Bisnis.com, JAKARTA — Otoritas Jasa Keuangan (OJK) memastikan bahwa implementasi Program Penjaminan Polis (PPP) oleh Lembaga Penjamin Simpanan (LPS) akan menimbulkan biaya tambahan bagi perusahaan asuransi yang menjadi peserta program tersebut.
Saat ini, pembahasan mekanisme PPP masih berlangsung di tingkat teknis antara pemerintah, LPS, dan OJK. Program ini ditargetkan mulai berlaku pada 2028. Salah satu fokus pembahasan adalah besaran iuran atau premi penjaminan yang harus dibayar oleh perusahaan asuransi, beserta mekanisme pembayarannya.
"Untuk biaya memang akan ada biaya tambahan, namun tujuan regulasi untuk memastikan perlindungan yang memadai bagi pemegang polis," ujar Iwan Pasila, Deputi Komisioner Bidang Pengawasan Perasuransian, Penjaminan dan Dana Pensiun OJK kepada Bisnis, Selasa (29/7/2025).
Adapun terkait lini bisnis asuransi yang akan dijamin, OJK menyebut hal tersebut masih dalam tahap diskusi teknis dengan LPS. Penetapan jenis produk yang dijamin nantinya akan mempertimbangkan tingkat risiko dan kebutuhan perlindungan terhadap pemegang polis.
Sebagai perbandingan, LPS selama ini hanya menjamin dana pihak ketiga (DPK) di industri perbankan, dengan premi sebesar 0,1% dari DPK yang dibayarkan dua kali dalam setahun. Limit klaim penjaminannya sebesar Rp2 miliar per nasabah per bank.
Iwan menambahkan bahwa dalam tahap pembahasan teknis ini, pihaknya berupaya merancang skema seefisien mungkin agar tidak menambah beban berlebihan pada pelaku usaha maupun pemegang polis.
Baca Juga
"Saat ini tim teknis terus melakukan simulasi untuk memastikan adanya efisiensi di berbagai hal agar tambahan biaya ini tidak membebani pemegang polis dan pelaku usaha secara berlebihan," pungkasnya.
Dari sisi industri, pelaku usaha asuransi mendukung rencana PPP, namun berharap agar skema iuran disusun secara proporsional.
Ketua Bidang Produk, Manajemen Risiko, dan GCG Asosiasi Asuransi Jiwa Indonesia (AAJI), Fauzi Arfan menyampaikan bahwa besar kecilnya iuran sebaiknya disesuaikan dengan tingkat risiko perusahaan.

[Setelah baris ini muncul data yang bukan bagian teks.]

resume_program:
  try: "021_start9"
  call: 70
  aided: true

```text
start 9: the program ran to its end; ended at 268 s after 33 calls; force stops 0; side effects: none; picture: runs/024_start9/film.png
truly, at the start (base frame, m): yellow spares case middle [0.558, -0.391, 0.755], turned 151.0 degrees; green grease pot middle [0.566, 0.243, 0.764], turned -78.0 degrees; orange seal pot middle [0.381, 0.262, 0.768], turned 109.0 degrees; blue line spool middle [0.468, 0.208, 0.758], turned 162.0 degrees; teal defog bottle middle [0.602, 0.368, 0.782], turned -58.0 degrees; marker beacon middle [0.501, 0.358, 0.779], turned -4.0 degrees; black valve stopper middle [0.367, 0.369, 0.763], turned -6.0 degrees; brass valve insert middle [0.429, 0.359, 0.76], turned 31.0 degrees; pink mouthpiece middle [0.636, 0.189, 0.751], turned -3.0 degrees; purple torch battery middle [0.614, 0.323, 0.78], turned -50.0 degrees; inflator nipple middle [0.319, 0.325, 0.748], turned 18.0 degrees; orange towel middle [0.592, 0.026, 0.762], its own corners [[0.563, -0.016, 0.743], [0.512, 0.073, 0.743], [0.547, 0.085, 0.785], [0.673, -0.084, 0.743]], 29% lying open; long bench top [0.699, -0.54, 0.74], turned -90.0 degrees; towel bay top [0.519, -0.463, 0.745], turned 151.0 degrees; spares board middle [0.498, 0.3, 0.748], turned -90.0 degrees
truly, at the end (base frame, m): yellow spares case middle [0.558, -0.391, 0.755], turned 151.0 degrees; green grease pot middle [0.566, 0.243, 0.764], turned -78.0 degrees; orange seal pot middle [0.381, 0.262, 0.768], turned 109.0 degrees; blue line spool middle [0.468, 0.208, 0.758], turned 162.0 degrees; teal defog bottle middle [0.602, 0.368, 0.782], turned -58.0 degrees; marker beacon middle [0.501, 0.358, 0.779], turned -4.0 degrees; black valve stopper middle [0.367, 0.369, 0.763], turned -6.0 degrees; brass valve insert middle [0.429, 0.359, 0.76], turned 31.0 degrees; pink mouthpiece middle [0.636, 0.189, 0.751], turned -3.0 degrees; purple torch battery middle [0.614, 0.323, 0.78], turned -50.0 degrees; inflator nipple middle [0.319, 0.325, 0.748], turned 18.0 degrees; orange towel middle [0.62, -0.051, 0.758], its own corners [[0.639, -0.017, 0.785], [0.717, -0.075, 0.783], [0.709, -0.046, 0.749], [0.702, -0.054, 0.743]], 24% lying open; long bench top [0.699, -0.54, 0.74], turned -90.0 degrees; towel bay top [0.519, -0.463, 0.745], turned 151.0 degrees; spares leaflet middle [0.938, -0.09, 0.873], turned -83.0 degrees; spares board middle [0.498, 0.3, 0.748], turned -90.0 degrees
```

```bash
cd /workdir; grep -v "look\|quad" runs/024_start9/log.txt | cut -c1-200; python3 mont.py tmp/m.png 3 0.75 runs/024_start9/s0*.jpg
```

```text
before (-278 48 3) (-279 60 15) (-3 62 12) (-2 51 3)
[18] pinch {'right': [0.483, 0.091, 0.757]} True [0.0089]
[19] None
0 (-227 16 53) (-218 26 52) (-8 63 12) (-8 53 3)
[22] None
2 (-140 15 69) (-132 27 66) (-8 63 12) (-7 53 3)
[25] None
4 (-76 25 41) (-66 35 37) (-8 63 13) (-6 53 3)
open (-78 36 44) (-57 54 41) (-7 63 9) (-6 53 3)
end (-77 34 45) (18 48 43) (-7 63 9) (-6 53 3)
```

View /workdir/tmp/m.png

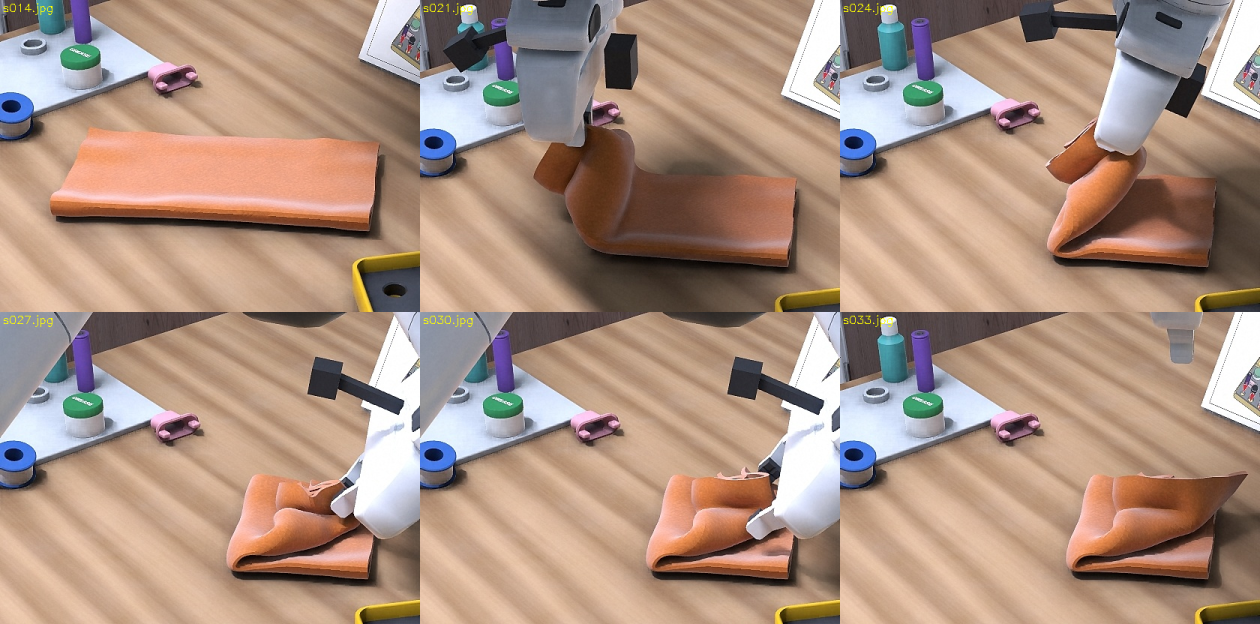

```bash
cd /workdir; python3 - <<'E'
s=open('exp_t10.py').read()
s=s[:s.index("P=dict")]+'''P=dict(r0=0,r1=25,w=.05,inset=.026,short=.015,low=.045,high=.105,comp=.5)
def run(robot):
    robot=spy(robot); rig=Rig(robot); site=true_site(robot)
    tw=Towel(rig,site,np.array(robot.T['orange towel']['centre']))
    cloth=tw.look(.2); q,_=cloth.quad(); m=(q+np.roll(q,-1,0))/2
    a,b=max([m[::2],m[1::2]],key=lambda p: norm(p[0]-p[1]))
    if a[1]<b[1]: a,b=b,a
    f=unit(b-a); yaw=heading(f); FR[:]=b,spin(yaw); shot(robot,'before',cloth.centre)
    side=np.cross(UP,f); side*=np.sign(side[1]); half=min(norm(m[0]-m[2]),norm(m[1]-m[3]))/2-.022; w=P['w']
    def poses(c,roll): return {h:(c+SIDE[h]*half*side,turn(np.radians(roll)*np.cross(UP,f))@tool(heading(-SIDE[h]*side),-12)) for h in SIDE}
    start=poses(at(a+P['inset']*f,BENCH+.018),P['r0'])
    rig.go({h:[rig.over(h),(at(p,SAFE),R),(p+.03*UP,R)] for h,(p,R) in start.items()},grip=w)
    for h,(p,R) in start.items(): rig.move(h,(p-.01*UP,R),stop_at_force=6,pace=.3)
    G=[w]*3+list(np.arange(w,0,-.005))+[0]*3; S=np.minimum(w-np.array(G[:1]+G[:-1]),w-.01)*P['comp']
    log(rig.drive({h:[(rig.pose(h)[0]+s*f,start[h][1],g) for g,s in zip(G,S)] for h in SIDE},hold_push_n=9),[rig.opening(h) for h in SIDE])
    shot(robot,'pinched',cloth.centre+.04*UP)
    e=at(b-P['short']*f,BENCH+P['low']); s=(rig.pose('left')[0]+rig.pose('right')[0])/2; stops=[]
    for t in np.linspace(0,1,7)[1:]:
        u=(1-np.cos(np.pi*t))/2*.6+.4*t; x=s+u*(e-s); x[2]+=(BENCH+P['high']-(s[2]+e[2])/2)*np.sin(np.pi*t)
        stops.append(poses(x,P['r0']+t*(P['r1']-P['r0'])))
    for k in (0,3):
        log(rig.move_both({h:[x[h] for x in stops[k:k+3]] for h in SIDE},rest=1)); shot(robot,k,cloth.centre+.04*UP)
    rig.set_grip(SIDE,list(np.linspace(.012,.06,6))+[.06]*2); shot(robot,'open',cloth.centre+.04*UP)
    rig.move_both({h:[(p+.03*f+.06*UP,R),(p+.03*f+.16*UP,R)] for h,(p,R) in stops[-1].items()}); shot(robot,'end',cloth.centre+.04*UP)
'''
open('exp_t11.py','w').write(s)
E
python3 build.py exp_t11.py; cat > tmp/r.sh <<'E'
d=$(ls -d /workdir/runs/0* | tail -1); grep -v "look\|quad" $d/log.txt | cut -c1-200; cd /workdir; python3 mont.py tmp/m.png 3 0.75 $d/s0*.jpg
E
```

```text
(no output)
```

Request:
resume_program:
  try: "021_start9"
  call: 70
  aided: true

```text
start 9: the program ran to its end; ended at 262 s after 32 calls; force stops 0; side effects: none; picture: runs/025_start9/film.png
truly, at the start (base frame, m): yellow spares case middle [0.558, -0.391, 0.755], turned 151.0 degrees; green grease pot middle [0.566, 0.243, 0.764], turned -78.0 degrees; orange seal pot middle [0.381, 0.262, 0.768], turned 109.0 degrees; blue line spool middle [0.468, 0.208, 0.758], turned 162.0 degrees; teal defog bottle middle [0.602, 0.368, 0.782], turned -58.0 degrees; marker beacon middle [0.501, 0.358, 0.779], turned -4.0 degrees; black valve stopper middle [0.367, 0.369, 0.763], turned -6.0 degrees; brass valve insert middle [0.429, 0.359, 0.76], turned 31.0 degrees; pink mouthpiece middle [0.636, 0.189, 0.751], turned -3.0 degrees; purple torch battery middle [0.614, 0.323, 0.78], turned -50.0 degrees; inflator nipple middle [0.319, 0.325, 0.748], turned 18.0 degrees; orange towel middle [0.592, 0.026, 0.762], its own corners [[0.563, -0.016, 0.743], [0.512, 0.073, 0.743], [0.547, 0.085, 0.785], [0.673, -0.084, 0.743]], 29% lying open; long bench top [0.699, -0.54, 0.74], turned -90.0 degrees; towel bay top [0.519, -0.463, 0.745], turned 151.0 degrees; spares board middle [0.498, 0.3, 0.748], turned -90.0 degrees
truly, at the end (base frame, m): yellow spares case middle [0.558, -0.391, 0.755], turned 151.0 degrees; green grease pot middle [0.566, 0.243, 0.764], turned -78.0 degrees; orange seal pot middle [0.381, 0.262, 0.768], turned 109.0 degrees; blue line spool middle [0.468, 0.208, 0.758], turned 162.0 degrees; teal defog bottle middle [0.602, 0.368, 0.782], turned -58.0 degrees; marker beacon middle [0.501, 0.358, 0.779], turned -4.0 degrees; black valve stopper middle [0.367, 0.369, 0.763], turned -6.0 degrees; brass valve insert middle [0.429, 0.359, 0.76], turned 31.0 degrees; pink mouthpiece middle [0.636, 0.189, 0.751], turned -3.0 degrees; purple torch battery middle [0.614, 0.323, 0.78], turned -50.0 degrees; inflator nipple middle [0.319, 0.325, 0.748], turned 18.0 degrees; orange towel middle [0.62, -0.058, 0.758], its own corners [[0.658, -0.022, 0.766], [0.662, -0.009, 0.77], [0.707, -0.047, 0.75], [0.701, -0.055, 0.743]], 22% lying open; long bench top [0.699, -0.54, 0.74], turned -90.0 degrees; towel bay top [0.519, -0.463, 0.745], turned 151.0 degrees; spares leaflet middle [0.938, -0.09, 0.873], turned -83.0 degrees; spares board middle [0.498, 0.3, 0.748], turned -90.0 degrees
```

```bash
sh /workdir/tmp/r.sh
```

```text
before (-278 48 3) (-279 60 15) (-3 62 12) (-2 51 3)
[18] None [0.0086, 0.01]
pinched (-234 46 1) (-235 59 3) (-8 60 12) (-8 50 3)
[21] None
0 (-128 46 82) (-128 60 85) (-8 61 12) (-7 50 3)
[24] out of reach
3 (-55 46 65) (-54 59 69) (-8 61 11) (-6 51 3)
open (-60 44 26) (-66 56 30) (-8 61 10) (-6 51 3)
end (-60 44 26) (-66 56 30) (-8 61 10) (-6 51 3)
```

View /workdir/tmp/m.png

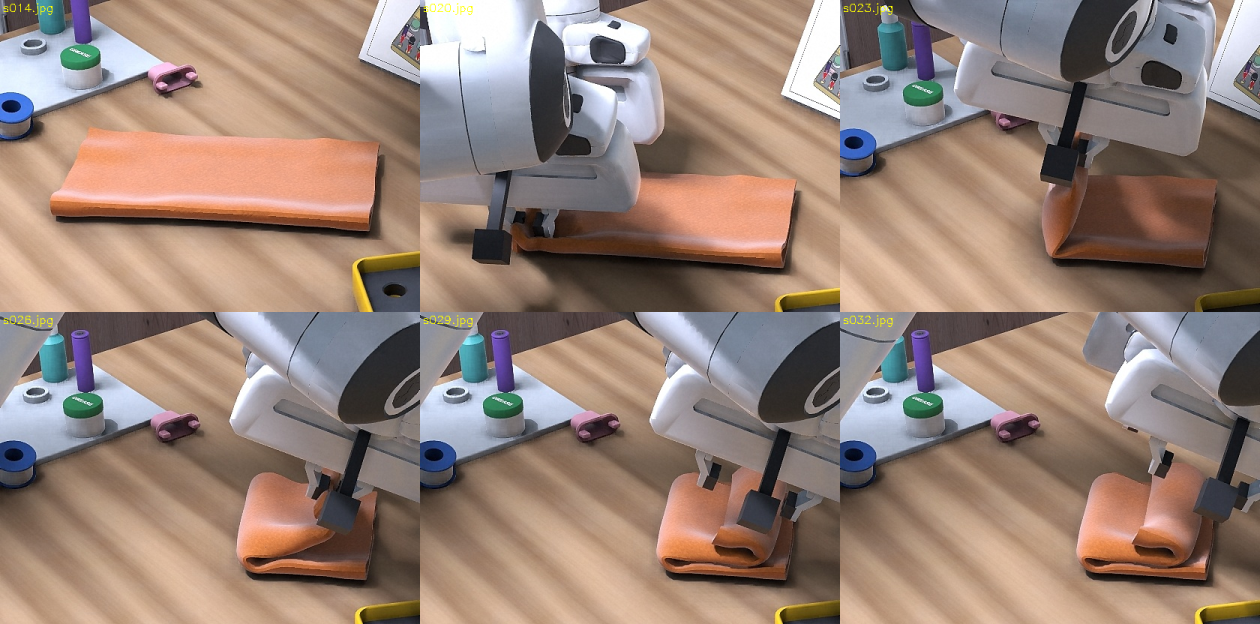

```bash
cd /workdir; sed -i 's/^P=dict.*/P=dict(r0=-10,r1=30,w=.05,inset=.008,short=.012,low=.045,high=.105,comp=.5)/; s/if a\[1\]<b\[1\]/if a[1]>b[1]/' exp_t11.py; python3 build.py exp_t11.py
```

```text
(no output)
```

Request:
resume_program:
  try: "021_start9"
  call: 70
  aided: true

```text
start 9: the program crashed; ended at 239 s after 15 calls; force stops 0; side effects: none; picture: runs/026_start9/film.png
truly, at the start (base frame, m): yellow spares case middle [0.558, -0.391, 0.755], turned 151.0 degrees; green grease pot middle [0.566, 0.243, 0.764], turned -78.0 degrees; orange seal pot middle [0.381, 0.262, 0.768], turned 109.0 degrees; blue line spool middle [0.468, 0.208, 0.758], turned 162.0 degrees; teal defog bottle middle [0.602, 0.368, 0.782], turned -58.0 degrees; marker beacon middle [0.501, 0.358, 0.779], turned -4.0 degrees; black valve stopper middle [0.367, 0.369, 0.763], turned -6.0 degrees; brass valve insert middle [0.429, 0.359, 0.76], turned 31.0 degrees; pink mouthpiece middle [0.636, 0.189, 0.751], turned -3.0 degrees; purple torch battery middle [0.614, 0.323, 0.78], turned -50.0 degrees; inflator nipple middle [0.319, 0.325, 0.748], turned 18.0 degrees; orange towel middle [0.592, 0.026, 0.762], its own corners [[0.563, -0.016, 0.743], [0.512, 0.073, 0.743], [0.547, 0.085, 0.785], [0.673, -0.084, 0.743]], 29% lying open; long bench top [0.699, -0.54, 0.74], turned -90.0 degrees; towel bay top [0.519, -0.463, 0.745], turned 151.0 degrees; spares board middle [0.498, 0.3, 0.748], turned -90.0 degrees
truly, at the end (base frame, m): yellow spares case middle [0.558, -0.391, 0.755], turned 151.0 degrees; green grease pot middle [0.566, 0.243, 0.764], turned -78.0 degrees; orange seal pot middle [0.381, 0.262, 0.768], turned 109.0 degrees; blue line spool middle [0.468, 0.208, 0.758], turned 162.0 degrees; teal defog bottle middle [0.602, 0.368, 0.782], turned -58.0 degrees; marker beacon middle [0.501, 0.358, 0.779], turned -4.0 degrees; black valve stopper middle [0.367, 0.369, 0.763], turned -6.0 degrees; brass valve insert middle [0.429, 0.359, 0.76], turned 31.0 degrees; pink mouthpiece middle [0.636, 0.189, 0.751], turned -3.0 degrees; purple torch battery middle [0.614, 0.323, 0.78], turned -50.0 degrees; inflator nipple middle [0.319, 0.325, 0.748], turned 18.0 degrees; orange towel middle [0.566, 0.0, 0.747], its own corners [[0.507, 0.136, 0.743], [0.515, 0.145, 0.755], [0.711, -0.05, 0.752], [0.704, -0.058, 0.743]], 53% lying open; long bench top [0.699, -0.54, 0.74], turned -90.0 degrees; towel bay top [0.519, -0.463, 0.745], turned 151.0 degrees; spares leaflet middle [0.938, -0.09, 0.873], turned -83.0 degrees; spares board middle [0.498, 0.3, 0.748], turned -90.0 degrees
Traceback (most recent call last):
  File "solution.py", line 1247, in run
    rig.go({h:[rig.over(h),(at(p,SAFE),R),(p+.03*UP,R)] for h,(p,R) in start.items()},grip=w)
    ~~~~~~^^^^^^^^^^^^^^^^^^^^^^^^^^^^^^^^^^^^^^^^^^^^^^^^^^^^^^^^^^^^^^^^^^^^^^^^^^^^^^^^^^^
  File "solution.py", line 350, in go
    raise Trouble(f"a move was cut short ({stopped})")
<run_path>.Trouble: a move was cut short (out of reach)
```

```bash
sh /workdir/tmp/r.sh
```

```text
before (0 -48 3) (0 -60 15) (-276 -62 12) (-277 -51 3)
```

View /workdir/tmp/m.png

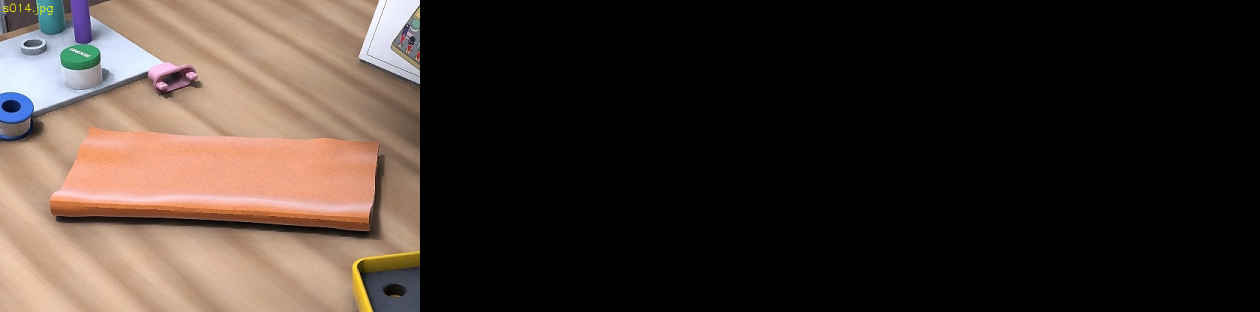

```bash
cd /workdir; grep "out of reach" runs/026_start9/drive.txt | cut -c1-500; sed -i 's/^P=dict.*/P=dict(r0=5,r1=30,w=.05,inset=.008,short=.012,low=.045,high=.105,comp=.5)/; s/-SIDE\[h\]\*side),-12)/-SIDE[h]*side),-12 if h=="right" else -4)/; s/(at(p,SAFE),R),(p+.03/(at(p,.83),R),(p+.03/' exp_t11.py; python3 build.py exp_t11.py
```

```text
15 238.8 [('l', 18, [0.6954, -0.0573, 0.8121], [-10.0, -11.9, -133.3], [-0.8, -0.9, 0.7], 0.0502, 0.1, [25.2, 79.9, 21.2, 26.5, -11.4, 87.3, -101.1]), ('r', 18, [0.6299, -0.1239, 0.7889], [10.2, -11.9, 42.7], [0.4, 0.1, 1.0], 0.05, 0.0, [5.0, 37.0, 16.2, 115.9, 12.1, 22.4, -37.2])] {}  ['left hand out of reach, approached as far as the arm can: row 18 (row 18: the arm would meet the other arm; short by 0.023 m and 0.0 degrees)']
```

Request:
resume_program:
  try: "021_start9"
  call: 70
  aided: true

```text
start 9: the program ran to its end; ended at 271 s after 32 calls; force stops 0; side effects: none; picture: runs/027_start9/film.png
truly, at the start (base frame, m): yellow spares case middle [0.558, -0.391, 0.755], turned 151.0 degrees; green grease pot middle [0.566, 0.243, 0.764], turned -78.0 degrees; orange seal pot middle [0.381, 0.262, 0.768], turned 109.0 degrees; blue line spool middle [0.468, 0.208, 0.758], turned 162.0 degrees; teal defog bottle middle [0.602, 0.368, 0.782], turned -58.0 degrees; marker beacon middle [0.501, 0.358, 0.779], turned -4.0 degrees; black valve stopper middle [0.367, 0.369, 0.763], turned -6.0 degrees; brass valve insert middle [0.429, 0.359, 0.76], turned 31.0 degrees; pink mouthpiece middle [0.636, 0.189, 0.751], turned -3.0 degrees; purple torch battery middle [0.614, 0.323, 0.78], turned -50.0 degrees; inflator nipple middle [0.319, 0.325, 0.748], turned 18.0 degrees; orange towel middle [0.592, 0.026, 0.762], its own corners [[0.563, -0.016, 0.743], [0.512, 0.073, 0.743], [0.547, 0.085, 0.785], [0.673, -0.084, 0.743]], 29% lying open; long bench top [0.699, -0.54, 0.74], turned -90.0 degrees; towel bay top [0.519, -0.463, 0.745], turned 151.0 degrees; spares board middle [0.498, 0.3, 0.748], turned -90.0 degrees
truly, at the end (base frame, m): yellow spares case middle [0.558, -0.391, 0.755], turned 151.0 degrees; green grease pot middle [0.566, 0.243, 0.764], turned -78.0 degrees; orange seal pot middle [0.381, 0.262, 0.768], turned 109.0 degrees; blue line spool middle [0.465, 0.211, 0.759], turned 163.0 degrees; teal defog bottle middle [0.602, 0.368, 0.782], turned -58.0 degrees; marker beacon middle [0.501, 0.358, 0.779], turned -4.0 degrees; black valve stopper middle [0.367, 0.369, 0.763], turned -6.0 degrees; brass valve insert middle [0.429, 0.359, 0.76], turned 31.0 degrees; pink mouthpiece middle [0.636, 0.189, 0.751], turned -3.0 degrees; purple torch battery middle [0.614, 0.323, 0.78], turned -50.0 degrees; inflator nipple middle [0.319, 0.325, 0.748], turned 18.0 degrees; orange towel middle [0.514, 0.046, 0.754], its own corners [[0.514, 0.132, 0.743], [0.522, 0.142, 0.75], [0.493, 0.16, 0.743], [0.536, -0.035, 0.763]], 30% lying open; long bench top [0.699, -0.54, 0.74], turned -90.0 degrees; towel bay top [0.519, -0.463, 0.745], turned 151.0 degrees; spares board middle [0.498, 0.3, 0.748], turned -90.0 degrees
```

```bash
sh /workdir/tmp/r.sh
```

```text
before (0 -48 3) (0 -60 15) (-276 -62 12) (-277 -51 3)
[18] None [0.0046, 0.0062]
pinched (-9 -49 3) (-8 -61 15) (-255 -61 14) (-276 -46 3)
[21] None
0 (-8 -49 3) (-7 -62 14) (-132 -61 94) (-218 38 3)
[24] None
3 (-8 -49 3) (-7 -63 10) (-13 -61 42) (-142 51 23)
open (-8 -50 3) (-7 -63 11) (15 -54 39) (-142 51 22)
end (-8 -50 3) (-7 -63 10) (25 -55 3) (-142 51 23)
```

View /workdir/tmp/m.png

"Untuk perusahaan yang risikonya tinggi, maka perlu dikenakan iuran yang lebih tinggi juga. Hal ini dilakukan untuk mencegah adanya moral hazard, sehingga jaminan yang dikeluarkan oleh LPS nantinya akan seimbang dengan nilai iuran yang dibayarkan," kata Fauzi.
Ketua Asosiasi Asuransi Umum Indonesia (AAUI), Budi Herawan, menambahkan bahwa pembahasan mengenai besaran premi penjaminan perlu waktu agar menghasilkan skema yang adil dan berkelanjutan.
"Kami memahami bahwa akan ada diskusi lebih lanjut mengenai frekuensi, basis perhitungan, dan pendekatan kontribusi yang adil, sehingga dapat mendukung keberlanjutan program tanpa membebani pelaku usaha secara berlebihan," ujarnya.
AAUI juga berharap penetapan limit klaim penjaminan dilakukan dengan pendekatan perlindungan konsumen, sambil tetap mempertimbangkan kapasitas fiskal LPS serta karakteristik risiko industri.
"Kami di AAUI mendukung proses penyusunan kebijakan ini secara inklusif, dengan harapan penjaminan polis oleh LPS dapat menjadi elemen penguat kepercayaan masyarakat dan mendorong pertumbuhan industri asuransi yang lebih sehat, berdaya saing, dan berkelanjutan," tutup Budi.